Ensuite — et c'est le paradoxe magnifique — le cerveau est devenu plus paresseux, dans le meilleur sens du terme. Au début, Tetris allume de larges pans du cortex et brûle beaucoup de glucose : le cerveau jette de l'énergie sur un problème inconnu. Mais après quelques semaines d'entraînement, alors même que les joueuses devenaient nettement meilleures, leur cerveau dépensait moins d'énergie pour y arriver. La consommation de glucose a chuté. Et celles qui progressaient le plus montraient les plus fortes baisses. C'est la signature de l'efficience neuronale : la compétence, ce n'est pas plus d'activité, c'est le cerveau qui apprend à en faire davantage avec moins de carburant — en posant des circuits plus propres et moins coûteux pour une tâche qu'il maîtrise désormais.
Tetris contre le flash-back
Le chapitre le plus surprenant est médical. Un souvenir traumatique a tendance à rejouer sous forme d'image involontaire — l'éclat des phares, l'instant du choc — et ces flash-backs visuels s'appuient sur la même machinerie visuo-spatiale que le cerveau utilise pour, justement, jouer à Tetris. Des chercheurs d'Oxford et de l'Institut Karolinska, en Suède, ont eu une idée audacieuse : et si on donnait à cette machinerie autre chose à mâcher, peu après le traumatisme, avant que le souvenir ne durcisse ?

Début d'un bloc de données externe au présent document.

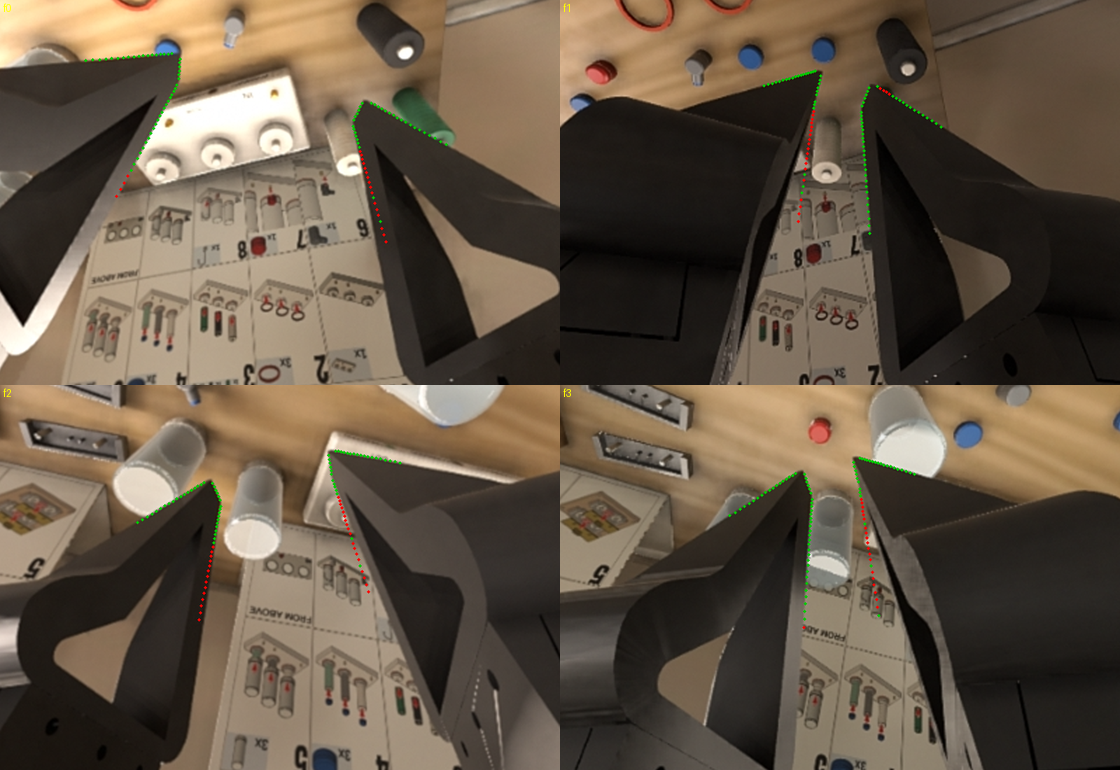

Dans un premier essai de preuve de concept, des rescapés d'accidents de la route, aux urgences, ont brièvement repensé à leur accident puis joué à Tetris. Au cours de la semaine suivante, ils ont eu nettement moins de souvenirs intrusifs que ceux qui n'avaient pas joué. L'effet a tenu et s'est confirmé à plus grande échelle. Dans un essai ultérieur portant sur 99 soignants porteurs de souvenirs traumatiques liés à la pandémie de COVID-19, une intervention fondée sur Tetris a réduit les souvenirs intrusifs d'environ dix fois après un mois, et à six mois, près de 70 % étaient débarrassés de ces flash-backs. L'explication dominante est élégante : un flash-back et un tétromino qui tombe se disputent le même espace visuo-spatial limité. Remplissez cet espace de blocs qui pivotent au bon moment, et il reste tout simplement moins de place pour que le souvenir s'imprime.
La chute
Ainsi, la même bizarrerie qui vous fait voir des blocs tomber derrière vos paupières n'est, au fond, qu'un des tours préférés du cerveau — prendre un motif vif et exigeant et le rejouer hors ligne pour lui donner du sens. D'habitude, cela signifie simplement que vous rêvez en tétrominos. Mais visé délibérément, ce même mécanisme peut être retourné et utilisé contre le traumatisme, en chassant un flash-back avec un bloc qui tombe. C'est une chose rare : un jeu de puzzle de 1984, imaginé par un informaticien soviétique du nom d'Alexeï Pajitnov, qui s'est révélé être une petite clé discrète de la façon dont la mémoire se fabrique — et, parfois, dont elle peut être doucement défaite.